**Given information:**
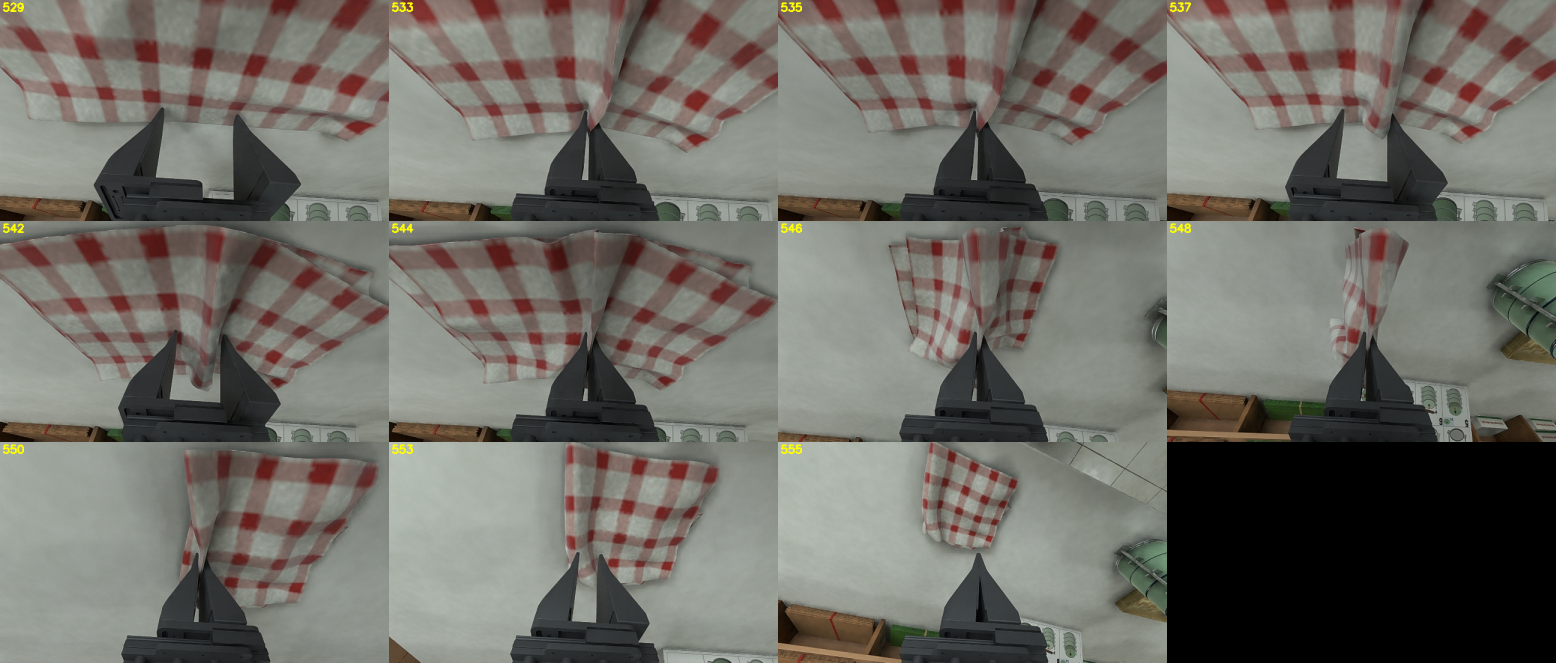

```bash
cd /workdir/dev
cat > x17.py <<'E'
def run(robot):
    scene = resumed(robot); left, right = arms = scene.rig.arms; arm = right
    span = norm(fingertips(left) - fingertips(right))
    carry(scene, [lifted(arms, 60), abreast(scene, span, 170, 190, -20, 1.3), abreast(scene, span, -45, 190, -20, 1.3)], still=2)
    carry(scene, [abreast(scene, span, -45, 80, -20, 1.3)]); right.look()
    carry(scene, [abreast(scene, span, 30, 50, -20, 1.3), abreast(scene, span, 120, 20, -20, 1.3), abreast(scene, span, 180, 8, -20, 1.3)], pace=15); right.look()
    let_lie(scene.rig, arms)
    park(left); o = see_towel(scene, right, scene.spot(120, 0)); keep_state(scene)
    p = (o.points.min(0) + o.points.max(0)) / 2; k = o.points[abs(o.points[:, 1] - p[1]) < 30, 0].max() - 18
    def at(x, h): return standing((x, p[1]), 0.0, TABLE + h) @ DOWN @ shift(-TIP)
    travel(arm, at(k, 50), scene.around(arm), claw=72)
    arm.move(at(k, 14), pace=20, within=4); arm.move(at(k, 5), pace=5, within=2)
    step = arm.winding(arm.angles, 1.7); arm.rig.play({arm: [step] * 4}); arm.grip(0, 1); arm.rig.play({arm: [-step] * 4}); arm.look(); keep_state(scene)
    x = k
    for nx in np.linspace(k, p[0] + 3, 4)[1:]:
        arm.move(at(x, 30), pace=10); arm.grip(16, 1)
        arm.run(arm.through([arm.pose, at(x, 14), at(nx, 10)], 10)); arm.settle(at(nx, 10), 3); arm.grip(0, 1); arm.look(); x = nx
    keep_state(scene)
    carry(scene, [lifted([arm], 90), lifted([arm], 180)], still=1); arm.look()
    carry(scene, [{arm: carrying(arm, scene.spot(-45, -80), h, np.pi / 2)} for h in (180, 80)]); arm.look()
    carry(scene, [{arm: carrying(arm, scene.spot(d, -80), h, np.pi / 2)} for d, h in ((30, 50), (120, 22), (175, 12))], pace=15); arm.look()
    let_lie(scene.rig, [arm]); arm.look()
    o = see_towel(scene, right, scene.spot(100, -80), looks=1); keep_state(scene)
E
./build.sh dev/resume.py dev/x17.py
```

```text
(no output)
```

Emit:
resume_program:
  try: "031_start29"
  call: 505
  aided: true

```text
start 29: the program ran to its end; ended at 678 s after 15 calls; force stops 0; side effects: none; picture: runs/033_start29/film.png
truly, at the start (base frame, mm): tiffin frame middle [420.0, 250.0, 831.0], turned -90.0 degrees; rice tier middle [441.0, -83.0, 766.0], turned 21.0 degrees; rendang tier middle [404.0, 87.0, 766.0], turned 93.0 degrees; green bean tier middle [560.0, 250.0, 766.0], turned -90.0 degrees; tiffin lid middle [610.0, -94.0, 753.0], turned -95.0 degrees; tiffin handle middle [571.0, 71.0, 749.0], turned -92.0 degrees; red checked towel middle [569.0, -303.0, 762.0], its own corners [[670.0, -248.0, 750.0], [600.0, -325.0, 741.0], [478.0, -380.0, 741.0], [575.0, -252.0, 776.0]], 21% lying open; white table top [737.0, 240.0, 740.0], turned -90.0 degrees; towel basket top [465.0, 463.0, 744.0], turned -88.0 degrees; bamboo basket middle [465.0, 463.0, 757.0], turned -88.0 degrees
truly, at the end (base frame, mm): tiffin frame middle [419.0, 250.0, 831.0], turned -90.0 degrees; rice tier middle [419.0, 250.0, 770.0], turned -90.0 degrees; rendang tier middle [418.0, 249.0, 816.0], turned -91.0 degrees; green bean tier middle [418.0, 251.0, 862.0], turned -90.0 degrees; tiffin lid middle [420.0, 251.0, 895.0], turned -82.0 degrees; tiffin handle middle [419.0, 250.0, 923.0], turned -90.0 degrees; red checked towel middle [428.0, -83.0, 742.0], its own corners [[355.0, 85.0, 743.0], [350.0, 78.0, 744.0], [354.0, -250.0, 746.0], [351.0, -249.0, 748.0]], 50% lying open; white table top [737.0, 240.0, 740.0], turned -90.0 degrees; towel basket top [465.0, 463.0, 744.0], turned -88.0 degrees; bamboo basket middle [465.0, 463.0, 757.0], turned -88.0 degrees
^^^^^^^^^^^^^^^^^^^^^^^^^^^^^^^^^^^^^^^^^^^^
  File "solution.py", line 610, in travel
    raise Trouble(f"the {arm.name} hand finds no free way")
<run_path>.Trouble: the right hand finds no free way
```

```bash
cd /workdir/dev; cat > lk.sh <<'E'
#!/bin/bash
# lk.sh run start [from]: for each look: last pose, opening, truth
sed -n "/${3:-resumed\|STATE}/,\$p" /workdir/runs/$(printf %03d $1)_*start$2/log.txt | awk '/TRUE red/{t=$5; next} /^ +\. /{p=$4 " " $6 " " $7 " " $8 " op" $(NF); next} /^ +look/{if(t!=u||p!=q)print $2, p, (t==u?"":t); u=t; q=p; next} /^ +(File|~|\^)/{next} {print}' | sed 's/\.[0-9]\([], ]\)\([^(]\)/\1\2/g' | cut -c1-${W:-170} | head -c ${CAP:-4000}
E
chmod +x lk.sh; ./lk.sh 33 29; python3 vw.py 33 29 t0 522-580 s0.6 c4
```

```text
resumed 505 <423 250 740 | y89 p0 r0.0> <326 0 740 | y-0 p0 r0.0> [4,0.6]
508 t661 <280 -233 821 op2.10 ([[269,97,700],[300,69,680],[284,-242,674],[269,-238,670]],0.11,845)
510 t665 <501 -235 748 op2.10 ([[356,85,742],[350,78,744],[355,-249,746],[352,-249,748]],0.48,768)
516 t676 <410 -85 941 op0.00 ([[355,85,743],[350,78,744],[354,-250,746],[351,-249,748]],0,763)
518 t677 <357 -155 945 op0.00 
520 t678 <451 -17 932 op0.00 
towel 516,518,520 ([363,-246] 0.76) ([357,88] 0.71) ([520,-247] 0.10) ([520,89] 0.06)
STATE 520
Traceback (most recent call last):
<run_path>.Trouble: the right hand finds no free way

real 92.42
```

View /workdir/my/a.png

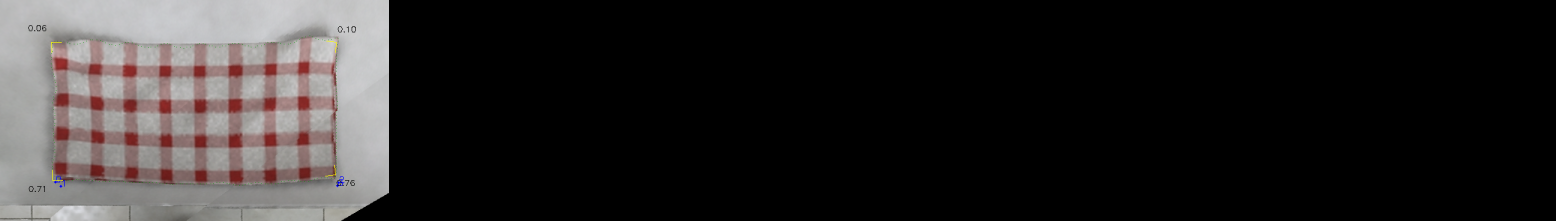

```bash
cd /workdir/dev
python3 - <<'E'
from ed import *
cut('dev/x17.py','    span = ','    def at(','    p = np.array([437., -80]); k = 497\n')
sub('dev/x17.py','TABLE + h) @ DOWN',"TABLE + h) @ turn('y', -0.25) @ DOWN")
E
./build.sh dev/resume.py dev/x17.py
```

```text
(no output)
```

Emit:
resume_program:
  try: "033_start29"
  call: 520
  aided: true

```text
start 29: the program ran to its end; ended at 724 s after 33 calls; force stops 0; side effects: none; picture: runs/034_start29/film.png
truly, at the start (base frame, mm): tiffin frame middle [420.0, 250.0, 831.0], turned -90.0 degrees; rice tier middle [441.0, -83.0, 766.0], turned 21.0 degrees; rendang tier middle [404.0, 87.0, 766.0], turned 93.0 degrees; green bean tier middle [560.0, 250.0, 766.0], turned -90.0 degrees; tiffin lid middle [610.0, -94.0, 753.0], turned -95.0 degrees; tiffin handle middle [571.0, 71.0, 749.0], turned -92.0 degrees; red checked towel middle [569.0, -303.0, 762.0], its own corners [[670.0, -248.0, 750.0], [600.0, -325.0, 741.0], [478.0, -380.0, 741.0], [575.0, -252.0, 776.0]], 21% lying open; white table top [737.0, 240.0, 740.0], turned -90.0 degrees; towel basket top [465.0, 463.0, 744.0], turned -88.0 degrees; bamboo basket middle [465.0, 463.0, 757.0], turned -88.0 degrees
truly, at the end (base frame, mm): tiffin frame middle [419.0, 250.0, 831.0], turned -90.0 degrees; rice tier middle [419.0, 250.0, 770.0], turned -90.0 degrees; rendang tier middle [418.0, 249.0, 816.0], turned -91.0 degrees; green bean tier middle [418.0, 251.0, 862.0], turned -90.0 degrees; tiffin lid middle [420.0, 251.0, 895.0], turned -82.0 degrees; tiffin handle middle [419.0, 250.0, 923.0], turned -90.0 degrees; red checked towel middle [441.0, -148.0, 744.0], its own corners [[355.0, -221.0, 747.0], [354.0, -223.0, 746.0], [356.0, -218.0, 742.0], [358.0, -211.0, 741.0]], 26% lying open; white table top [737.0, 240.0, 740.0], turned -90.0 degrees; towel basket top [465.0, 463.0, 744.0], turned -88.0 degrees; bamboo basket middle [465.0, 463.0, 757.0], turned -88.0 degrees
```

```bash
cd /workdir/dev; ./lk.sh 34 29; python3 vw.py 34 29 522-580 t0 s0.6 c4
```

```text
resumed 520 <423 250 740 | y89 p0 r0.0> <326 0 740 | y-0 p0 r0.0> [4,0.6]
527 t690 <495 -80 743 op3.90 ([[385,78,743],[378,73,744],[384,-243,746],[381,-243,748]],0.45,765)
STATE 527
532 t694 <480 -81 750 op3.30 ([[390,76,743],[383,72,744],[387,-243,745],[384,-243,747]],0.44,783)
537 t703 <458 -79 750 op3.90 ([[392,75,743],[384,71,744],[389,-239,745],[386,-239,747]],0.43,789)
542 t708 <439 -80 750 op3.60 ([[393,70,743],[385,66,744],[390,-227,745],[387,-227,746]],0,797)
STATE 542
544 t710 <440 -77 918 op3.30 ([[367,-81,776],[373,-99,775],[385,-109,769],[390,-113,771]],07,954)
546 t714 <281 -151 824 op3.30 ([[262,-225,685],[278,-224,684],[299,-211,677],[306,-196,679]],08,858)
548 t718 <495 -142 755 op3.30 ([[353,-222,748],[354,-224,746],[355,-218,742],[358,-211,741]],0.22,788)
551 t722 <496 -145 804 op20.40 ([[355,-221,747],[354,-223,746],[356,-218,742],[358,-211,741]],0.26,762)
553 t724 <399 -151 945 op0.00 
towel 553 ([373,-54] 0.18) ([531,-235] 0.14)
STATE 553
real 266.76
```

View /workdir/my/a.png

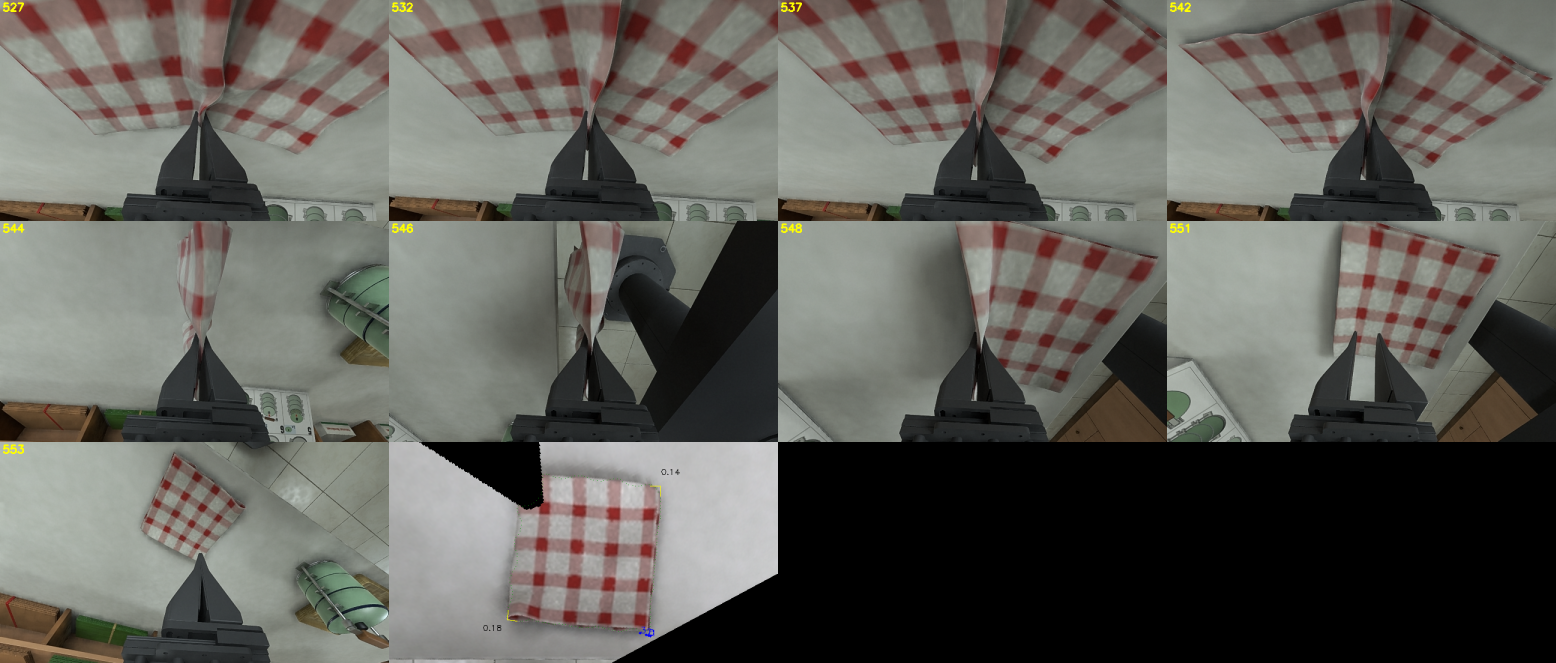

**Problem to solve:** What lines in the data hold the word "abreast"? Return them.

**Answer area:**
    carry(scene, [lifted(arms, 60), abreast(scene, span, 170, 190, -20, 1.3), abreast(scene, span, -45, 190, -20, 1.3)], still=2)
    carry(scene, [abreast(scene, span, -45, 80, -20, 1.3)]); right.look()
    carry(scene, [abreast(scene, span, 30, 50, -20, 1.3), abreast(scene, span, 120, 20, -20, 1.3), abreast(scene, span, 180, 8, -20, 1.3)], pace=15); right.look()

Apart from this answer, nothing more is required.